The experimental design will include testing the function of recombinant proteins from humans,
chimpanzees, gorillas, and macaques. Furthermore, we will create the proteins corresponding
to the last common ancestors of humans and chimpanzees; of humans, chimpanzees, and
gorillas; and of macaques and the hominids, using ancestral sequence reconstruction. For each
of these species, we will measure the phosphatase and peptidase activity of the prostatic acid
phosphatase ACPP, the protease activity of the prostate expressed KLK3, and the
transglutaminase activity of prostatic TGM4. Furthermore, the efficiency and specificity each
of these enzymes will be tested using their natural substrates, the seminal vesicle
expressed SEMG1 and SEMG2, to understand their coevolution.
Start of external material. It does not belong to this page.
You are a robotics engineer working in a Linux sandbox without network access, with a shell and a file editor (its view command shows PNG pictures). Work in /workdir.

In addition to examining
differences among species in enzyme activity, we will test the hypothesis that species differ in
the ability of small peptides derived from ACPP, SEMG1, and SEMG2 to form amyloid fibrils
and enhance HIV infection. Finally, we will use bioinformatics approaches to identify primate
genes whose evolution may have been driven by either sexual selection or resistance to
sexually transmitted viruses.
This research will improve undergraduate education at Duquesne University by exposing
students to meritorious research while significantly enhancing the research environment of the
PI’s labor...

## Key facts

- **NIH application ID:** 10117794
- **Project number:** 3R15GM123447-01S1
- **Recipient organization:** DUQUESNE UNIVERSITY
- **Principal Investigator:** Michael Ignatius Jensen-Seaman
- **Activity code:** R15 (R01, R21, SBIR, etc.)
- **Funding institute:** NIH
- **Fiscal year:** 2020
- **Award amount:** $6,685
- **Award type:** 3
- **Project period:** 2017-05-01 → 2022-04-30

## Primary source

NIH RePORTER: https://reporter.nih.gov/project-details/10117794

## Citation

> US National Institutes of Health, RePORTER application 10117794, Molecular basis of adaptation of seminal proteins of humans and other primates (3R15GM123447-01S1). Retrieved via AI Analytics 2026-05-25 from https://api.ai-analytics.org/grant/nih/10117794. Licensed CC0.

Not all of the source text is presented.